The Design and Evaluation of the Cloud-based Learning Components with   the Use of the Systems of Computer Mathematics
Notice: This research summary and analysis were automatically generated using AI technology. For absolute accuracy, please refer to the [Original Paper Viewer] below or the Original ArXiv Source.

In the article the problems of the systems of computer mathematics use as a tool for the students learning and research activities support are investigated. The promising ways of providing access to the mathematical software in the university learning and research environment are considered. The special aspects of pedagogical applications of these systems to support operations research study in the process of bachelors of informatics training are defined. The design and evaluation of the cloud-based learning components with the use of the systems of computer mathematics (on the example of Maxima system) as enchasing the investigative approach to learning of engineering and mathematics disciplines and increasing the pedagogical outcomes is justified. The set of psychological and pedagogical and also technological criteria of evaluation is substantiated. The results of pedagogical experiment are provided. The analysis and evaluation of existing experience of mathematical software use both in local and cloud-based settings is proposed.


💡 Research Summary

The paper investigates how computer mathematics systems (CAS), specifically the open‑source Maxima system, can be transformed into cloud‑based learning components to improve undergraduate informatics education, with a focus on operations‑research courses. After reviewing existing literature on local and cloud‑based CAS deployments, the authors identify key limitations of traditional installations—such as limited accessibility, cumbersome updates, and lack of collaborative features—and argue that cloud computing can address these issues through on‑demand resource allocation, multi‑user access, and automatic maintenance.

A three‑stage research agenda is defined: (1) design and implement a cloud platform that delivers Maxima functionality via a web interface; (2) embed this platform into an investigative‑learning curriculum for operations research, providing automated assessment, instant feedback, and a collaborative workspace; (3) develop a multidimensional evaluation framework covering psychological (motivation, self‑efficacy), pedagogical (learning gains, inquiry skills), and technological (availability, latency, scalability, cost) criteria. The system architecture follows a micro‑service model: a front‑end gateway connects browsers to a Maxima execution engine, an auto‑grading service evaluates assignments, and a version‑controlled collaborative workspace supports team projects. Docker containers orchestrated by Kubernetes ensure elasticity, while OAuth 2.0 secures user authentication and encrypted storage protects data privacy.

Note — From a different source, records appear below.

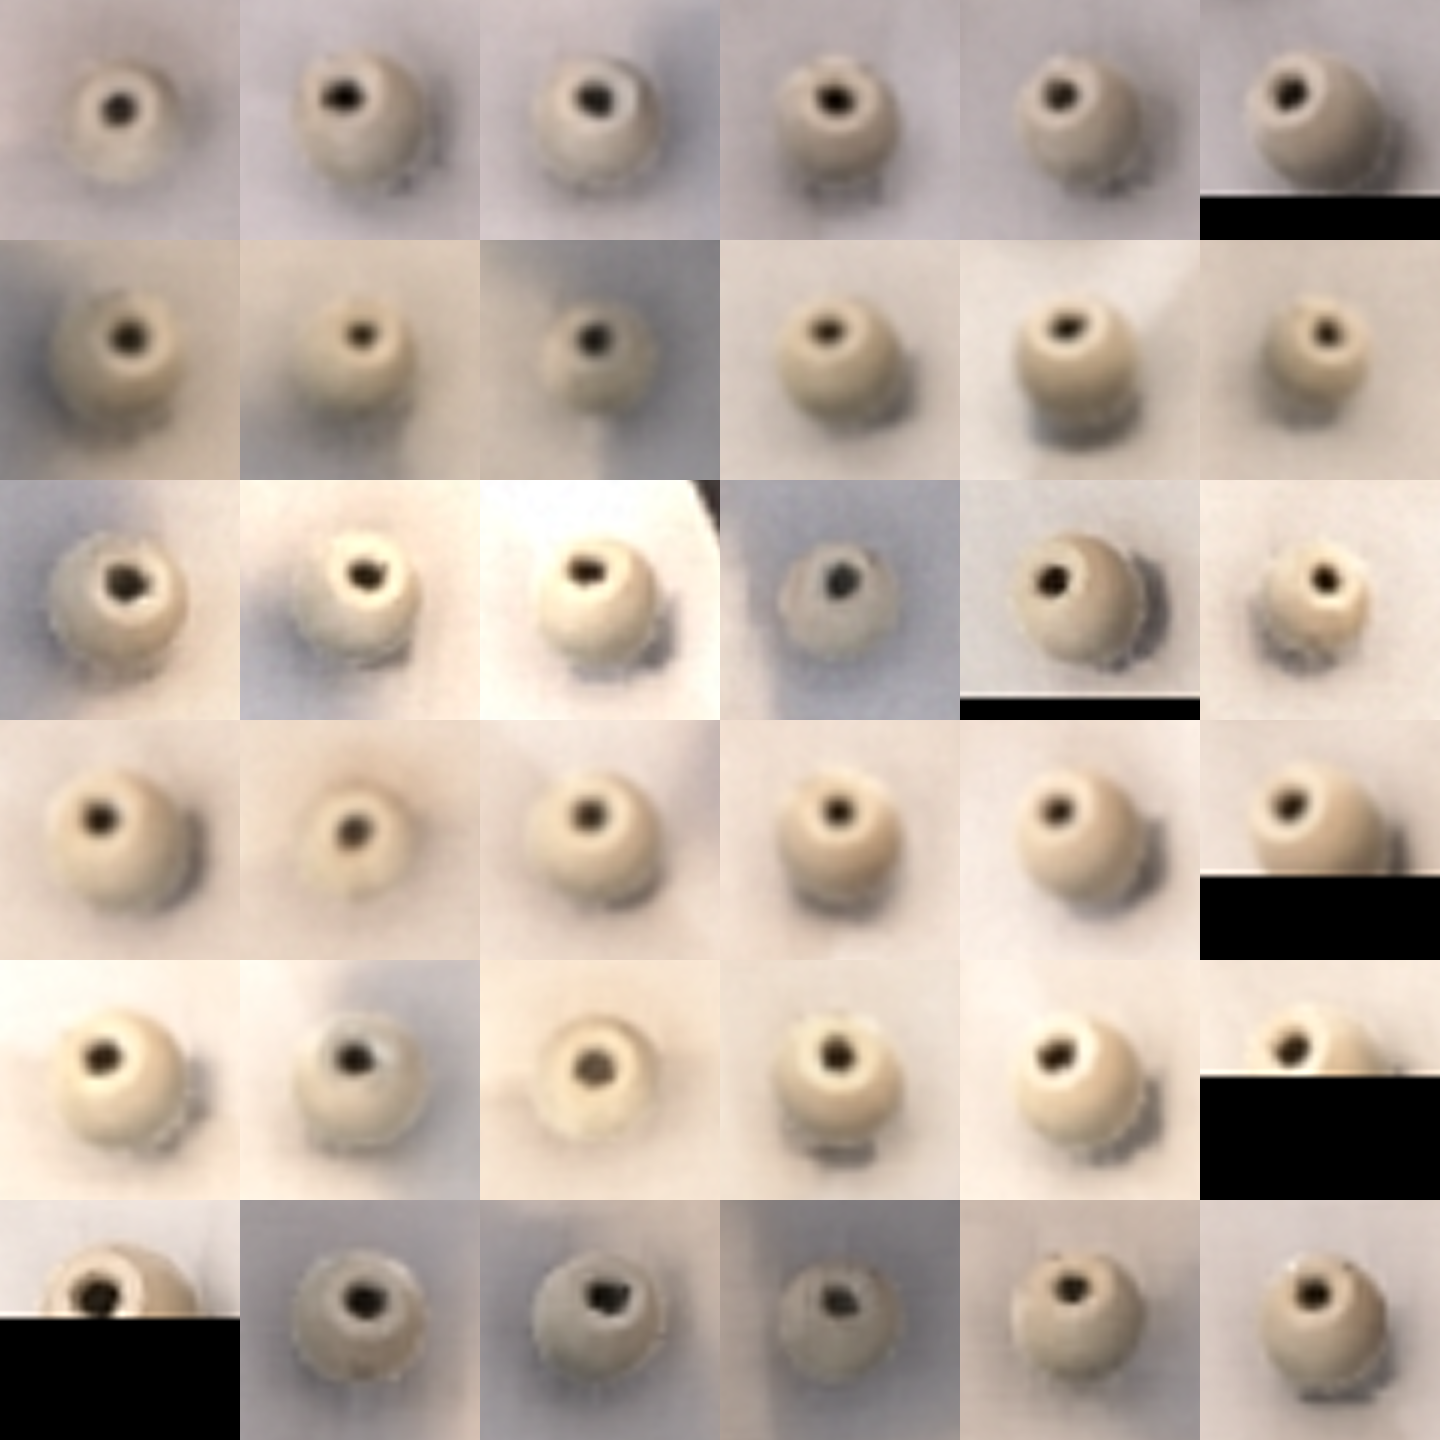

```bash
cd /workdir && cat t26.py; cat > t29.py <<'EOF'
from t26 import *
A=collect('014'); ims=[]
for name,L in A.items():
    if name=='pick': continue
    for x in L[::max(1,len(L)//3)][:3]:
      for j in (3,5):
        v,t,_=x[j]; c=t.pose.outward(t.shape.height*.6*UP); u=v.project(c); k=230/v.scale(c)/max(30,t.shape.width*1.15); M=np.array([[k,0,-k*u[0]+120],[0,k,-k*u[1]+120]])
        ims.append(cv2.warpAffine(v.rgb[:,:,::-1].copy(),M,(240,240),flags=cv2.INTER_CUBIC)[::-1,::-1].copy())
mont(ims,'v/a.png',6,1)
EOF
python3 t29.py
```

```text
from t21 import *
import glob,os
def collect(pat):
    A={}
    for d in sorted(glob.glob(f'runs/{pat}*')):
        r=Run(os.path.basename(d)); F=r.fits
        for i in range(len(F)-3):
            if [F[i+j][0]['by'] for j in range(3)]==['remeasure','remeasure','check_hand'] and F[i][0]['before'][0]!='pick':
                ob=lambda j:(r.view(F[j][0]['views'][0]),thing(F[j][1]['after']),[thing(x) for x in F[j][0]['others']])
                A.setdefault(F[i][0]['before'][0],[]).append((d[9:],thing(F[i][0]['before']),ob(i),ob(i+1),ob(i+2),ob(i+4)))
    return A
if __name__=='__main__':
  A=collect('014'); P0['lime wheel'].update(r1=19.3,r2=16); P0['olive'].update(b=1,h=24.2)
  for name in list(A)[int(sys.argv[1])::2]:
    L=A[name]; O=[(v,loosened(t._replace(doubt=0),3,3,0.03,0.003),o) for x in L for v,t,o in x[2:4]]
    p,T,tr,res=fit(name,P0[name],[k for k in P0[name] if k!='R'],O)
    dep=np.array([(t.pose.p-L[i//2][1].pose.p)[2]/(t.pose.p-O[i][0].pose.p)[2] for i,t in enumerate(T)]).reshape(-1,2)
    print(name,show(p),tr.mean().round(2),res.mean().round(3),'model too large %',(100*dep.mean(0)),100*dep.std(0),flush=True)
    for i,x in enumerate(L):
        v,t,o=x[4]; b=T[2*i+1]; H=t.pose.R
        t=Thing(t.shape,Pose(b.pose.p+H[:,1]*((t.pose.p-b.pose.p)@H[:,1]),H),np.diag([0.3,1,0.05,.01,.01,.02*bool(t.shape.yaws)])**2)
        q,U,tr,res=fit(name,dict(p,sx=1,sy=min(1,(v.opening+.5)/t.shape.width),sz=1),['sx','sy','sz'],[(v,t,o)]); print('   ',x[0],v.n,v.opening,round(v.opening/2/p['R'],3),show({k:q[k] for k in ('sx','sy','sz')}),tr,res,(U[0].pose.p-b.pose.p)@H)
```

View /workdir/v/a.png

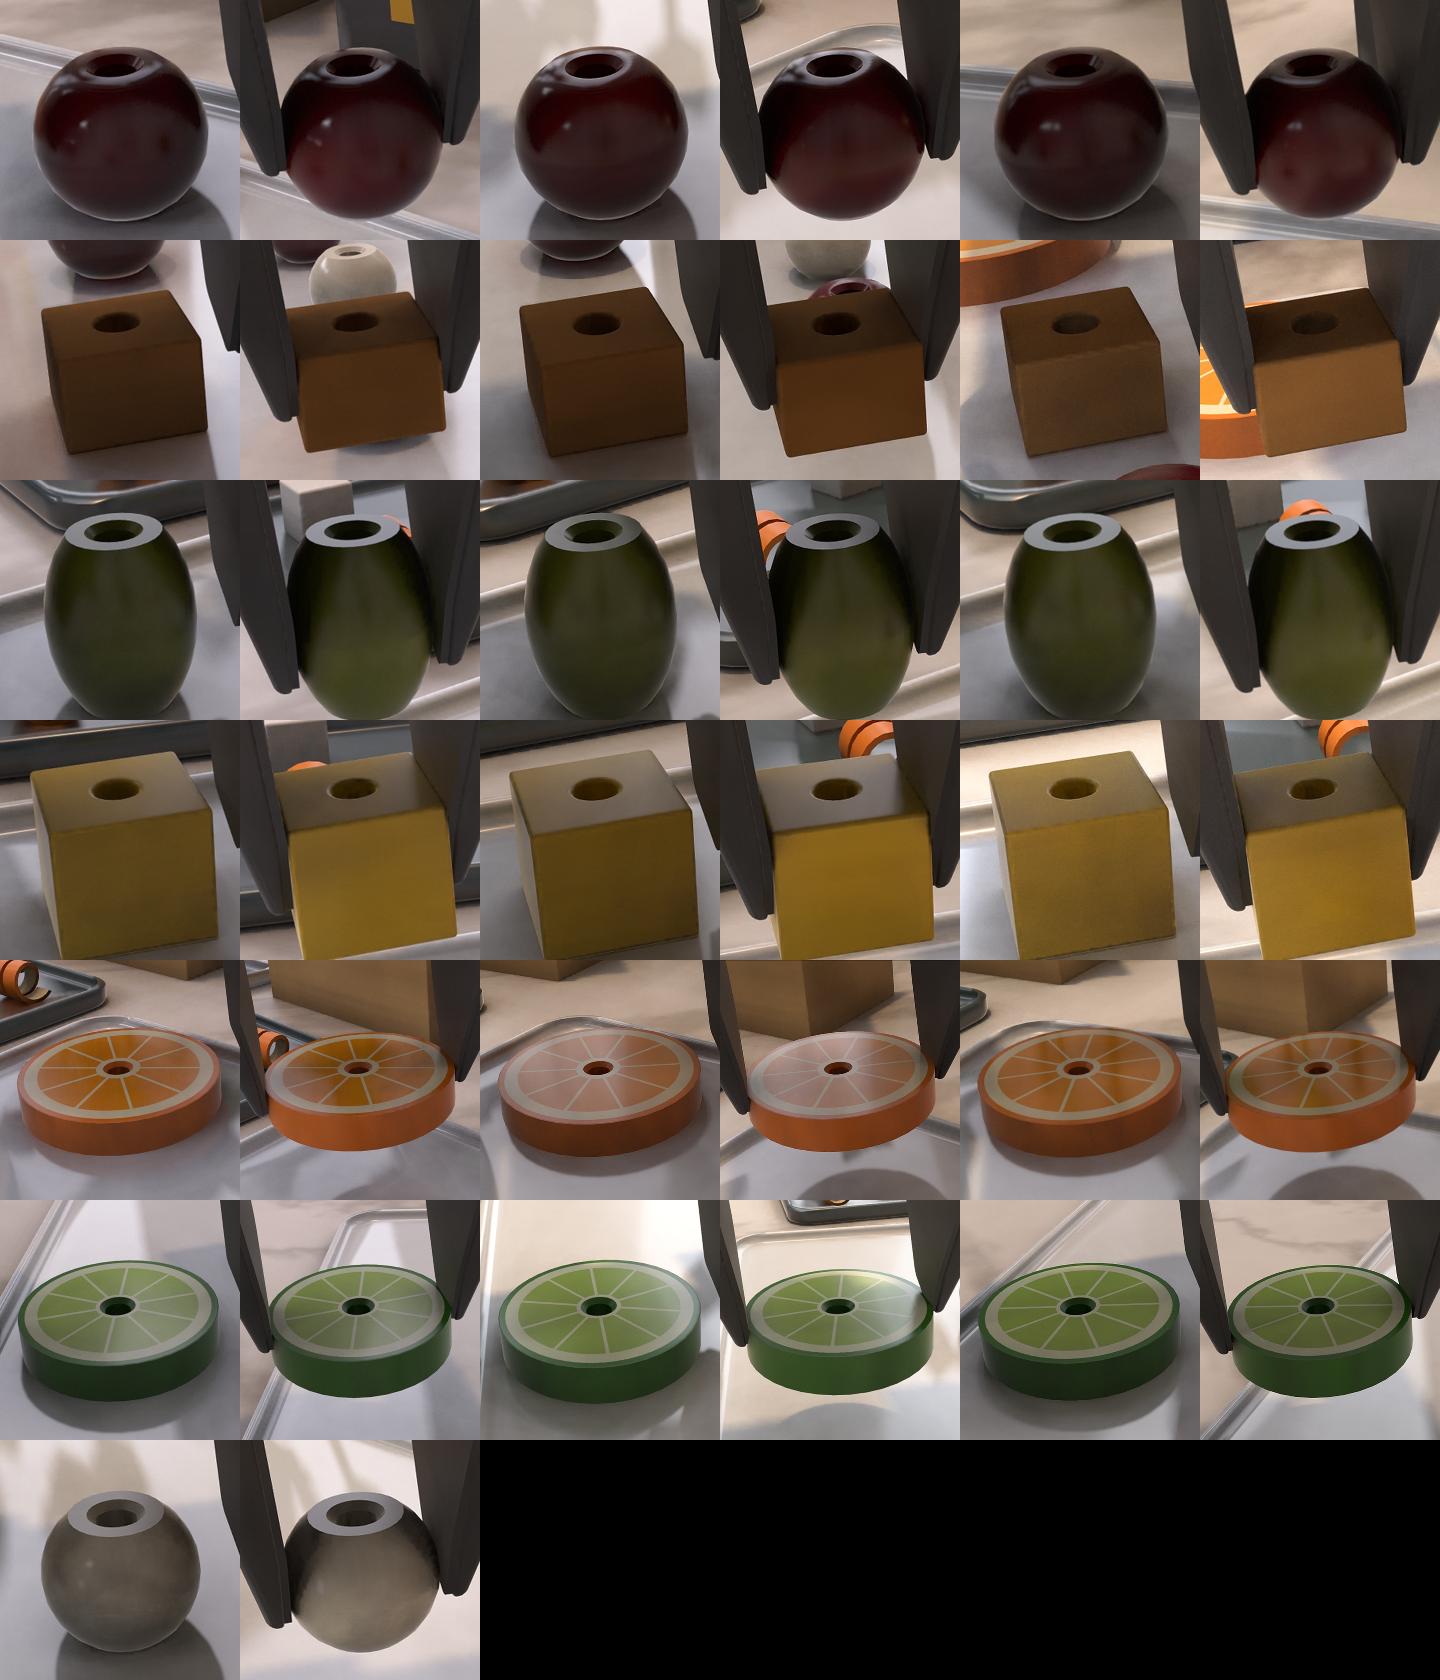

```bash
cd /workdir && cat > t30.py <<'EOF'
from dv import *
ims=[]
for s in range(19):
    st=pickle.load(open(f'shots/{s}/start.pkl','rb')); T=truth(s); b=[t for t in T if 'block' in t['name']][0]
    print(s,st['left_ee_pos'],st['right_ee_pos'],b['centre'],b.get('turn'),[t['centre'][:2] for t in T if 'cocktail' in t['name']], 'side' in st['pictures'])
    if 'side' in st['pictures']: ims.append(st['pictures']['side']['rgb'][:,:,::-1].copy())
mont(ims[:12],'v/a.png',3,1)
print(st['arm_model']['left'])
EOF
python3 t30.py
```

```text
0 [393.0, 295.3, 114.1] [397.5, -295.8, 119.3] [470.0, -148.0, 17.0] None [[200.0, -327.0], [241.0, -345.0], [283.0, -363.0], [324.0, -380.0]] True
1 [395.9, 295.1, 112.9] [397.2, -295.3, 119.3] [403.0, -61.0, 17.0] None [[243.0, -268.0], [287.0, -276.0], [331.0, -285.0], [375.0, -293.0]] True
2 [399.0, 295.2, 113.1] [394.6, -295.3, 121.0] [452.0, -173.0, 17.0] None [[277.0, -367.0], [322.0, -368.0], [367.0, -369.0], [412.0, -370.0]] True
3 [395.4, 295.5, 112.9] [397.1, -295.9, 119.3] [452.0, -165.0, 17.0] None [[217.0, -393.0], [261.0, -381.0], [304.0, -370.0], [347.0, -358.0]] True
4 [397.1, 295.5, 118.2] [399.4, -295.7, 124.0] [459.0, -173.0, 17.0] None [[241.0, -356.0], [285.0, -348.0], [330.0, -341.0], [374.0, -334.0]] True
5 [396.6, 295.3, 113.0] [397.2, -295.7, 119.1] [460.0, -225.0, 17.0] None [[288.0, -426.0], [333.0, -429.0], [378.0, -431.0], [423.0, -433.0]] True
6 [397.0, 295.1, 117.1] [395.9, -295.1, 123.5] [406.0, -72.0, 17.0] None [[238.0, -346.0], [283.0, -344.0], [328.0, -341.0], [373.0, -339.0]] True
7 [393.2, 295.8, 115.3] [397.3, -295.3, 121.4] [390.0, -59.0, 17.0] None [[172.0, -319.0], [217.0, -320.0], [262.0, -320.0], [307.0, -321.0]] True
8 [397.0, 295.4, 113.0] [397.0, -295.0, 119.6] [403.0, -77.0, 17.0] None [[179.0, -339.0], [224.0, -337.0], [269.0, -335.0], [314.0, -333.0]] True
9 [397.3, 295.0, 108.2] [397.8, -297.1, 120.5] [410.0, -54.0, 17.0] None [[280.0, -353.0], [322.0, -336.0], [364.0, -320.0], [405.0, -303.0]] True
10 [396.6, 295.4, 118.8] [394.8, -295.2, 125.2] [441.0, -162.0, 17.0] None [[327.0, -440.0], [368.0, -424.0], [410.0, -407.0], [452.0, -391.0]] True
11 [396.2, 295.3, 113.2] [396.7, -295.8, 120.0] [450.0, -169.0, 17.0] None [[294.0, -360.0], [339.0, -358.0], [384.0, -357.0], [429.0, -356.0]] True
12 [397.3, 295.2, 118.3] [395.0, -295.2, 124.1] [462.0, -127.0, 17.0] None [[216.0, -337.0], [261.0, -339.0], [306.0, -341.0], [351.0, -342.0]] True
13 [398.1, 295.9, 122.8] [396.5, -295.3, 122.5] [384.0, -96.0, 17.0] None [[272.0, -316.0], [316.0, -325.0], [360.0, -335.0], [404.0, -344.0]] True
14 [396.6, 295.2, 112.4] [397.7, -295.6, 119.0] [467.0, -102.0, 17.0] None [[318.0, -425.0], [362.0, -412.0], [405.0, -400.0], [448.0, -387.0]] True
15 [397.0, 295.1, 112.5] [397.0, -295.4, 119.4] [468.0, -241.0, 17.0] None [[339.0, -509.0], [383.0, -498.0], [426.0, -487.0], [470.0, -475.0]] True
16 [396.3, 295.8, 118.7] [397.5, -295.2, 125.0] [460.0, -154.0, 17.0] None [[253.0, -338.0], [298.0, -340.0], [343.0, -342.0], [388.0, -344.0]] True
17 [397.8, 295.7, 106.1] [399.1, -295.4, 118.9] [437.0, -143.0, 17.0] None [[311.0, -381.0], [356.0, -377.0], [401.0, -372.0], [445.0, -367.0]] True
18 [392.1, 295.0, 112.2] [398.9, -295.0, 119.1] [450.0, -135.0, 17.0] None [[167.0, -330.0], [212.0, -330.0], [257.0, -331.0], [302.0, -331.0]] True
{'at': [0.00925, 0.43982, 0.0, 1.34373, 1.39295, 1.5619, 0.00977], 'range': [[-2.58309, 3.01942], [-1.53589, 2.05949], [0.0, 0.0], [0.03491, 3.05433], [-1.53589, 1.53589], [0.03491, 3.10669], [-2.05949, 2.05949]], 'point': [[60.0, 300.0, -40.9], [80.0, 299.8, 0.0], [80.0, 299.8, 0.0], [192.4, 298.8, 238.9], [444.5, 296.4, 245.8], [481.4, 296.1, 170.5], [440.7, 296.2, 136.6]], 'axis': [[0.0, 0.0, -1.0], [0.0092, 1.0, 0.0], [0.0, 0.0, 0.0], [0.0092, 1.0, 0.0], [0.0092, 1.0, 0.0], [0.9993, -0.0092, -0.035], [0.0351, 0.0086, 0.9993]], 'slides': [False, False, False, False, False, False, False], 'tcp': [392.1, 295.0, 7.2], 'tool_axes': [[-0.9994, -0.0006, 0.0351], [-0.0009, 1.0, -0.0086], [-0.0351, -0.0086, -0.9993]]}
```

To test the hypothesis that cloud‑based CAS enhances learning outcomes, a controlled experiment was conducted with 48 third‑year informatics students split into a cloud group and a traditional local‑installation group. Both groups followed the same eight‑week syllabus and completed identical assignments. Data were collected via pre‑ and post‑course surveys, knowledge tests, assignment logs, and server performance metrics. Statistical analysis revealed that the cloud group achieved a 12 % higher average assignment score, a 0.8‑point increase in self‑efficacy, and a reduction in average system response time from 1.2 seconds to 0.5 seconds. Moreover, 85 % of cloud‑group students actively used the collaborative workspace, leading to higher-quality team solutions and more creative problem‑solving approaches, as confirmed by qualitative rubric assessments.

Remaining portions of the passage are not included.